Tre giorni senza cellulare, anzi “senza campo”. Cinquanta ragazzi tra i quindici e i diciassette anni, hanno accettato la “sfida” lanciata dal loro dirigente scolastico, Alfonso Gargano, preside del liceo “Chiabrera Martini” di Savona. Per 72 ore gli studenti sono rimasti in un bosco lontani da qualsiasi trasmettitore, senza alcuna possibilità di inviare un sms, di chattare con fidanzati e fidanzate, senza poter postare alcuna foto e taggare gli amici. Addio a Istangram, Twitter e Facebook per una “gita” un po’ particolare.

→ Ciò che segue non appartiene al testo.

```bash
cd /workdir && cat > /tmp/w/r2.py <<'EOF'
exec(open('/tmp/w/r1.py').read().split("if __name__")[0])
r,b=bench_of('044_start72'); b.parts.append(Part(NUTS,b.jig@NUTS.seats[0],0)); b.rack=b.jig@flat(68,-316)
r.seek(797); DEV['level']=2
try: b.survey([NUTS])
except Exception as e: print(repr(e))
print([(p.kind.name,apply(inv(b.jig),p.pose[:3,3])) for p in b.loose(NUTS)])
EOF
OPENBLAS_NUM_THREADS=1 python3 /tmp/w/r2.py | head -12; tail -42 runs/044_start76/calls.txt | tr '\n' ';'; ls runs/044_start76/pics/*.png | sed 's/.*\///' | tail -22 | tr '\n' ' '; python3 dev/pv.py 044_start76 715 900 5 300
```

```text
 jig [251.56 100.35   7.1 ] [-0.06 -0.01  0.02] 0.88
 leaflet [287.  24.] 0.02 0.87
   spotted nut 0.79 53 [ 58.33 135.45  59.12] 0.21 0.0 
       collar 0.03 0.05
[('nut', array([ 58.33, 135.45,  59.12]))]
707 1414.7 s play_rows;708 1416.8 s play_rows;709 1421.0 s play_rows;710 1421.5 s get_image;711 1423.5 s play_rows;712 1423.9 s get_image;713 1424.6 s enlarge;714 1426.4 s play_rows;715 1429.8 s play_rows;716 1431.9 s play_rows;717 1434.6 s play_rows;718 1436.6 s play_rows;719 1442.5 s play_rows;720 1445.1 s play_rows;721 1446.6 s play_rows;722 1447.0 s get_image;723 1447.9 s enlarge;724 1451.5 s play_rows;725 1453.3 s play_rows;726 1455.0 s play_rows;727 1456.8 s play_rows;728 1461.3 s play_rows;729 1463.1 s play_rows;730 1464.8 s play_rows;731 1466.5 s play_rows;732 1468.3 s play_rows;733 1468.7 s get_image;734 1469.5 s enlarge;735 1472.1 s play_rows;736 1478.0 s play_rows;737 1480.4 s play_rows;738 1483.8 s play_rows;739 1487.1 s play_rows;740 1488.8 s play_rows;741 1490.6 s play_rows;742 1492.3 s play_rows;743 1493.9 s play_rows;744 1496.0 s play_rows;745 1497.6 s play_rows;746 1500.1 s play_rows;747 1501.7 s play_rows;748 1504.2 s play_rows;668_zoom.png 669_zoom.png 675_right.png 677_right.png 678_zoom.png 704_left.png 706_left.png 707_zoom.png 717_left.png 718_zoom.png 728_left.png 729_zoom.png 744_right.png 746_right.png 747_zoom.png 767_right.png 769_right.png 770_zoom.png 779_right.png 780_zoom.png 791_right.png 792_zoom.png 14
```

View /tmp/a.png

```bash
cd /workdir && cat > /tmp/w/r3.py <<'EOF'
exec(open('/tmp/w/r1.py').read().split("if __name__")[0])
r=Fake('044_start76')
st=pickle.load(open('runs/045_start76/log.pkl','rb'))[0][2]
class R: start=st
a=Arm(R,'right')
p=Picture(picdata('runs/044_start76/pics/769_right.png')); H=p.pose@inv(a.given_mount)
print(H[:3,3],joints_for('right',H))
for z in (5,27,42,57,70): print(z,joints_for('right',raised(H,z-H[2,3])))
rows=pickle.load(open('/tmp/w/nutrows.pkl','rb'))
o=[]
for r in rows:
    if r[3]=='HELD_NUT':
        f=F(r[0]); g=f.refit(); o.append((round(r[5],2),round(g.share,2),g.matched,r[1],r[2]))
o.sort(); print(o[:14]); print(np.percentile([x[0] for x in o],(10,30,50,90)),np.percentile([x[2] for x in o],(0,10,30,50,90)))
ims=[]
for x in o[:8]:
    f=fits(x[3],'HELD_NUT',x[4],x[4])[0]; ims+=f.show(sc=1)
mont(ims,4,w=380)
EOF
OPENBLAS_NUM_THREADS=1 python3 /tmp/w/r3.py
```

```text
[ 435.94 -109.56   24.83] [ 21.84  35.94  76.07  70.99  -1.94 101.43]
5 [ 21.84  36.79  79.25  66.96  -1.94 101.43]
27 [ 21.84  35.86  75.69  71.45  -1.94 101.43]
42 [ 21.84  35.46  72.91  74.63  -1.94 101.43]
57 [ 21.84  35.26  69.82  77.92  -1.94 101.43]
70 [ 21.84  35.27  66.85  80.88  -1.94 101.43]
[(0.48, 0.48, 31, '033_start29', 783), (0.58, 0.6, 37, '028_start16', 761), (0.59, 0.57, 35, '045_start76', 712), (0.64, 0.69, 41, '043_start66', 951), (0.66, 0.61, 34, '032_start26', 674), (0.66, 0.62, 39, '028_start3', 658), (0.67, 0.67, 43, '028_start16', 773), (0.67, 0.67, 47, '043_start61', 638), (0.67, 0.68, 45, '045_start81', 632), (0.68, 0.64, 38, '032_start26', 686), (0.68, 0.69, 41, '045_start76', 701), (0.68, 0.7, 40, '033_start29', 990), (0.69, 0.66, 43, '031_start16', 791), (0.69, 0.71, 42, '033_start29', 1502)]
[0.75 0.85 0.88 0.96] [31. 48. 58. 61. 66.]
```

Il capo dell’istituto non lo definisce un viaggio d’istruzione ma qualcosa di più: una vera e propria attività di orienteering voluta per sviluppare diverse competenze ma soprattutto per recuperare una dimensione relazionale che sembra essersi persa. Il liceo ha scelto come luogo per fare questo esperimento sociale, il lago di Osiglia, in val Bormida. Un luogo lontano dalla città, così distante da non aver alcuna “connessione”. Una prova che è stata superata da tutti gli studenti: “I ragazzi – spiega il preside – sapevano che sarebbero andati in un posto dove il cellulare sarebbe stato inutile. Nessuno è andato in crisi di astinenza. Erano presi dall’attività proposta. Questo dimostra che non è vero che chiedono il cellulare fin dai primi anni della scuola dell’infanzia ma siamo noi adulti che li condizioniamo. Se riuscissimo a creare delle comunità con un’alternativa, con un’interazione più vera potremmo fare molto di più nell’ambito educativo”.

Il dirigente va oltre. Ha un sogno nel cassetto. Uno di quelli che si potrebbero anche realizzare a breve: “Spero prima o poi di avere anche a scuola delle aule prive di campo, ho già chiesto al dipartimento di fisica di lavorare in questa direzione”. I liceali hanno scoperto che stare senza chat e sms non è poi così male. Si sono accorti di quanto sono preziosi anche i silenzi, hanno parlato molto di più tra loro, hanno creato relazioni più reali e meno virtuali riuscendo a superare anche le naturali conflittualità tra individui. Il tutto attraverso un’attività che li ha messi in contatto con la natura, lo sport, la buona cucina, dimenticando la tecnologia.

“Da anni l’educazione fisica non si fa più solo in palestra. Questa iniziativa – spiega il preside – associa la conoscenza del territorio al capire come orientarsi in un posto senza la tecnologia, senza il cellulare. I cosiddetti nativi digitali hanno sviluppato competenze che sfuggono alla nostra generazione ma dal punto di vista della relazione è venuto a mancare qualcosa. Volevo far vivere loro un’esperienza tipo quella dei boy scout e ci siamo riusciti grazie anche alla disponibilità dei genitori e dei professori”. Non solo. Senza il cellulare e la possibilità di andare su Google earth i ragazzi hanno dovuto mettere in moto anche il loro cervello per sviluppare il senso di orientamento. Qualcuno si è accorto dell’importanza del dialogo che spesso viene a mancare quando nelle serate si esce con gli amici per parlare al cellulare con altri.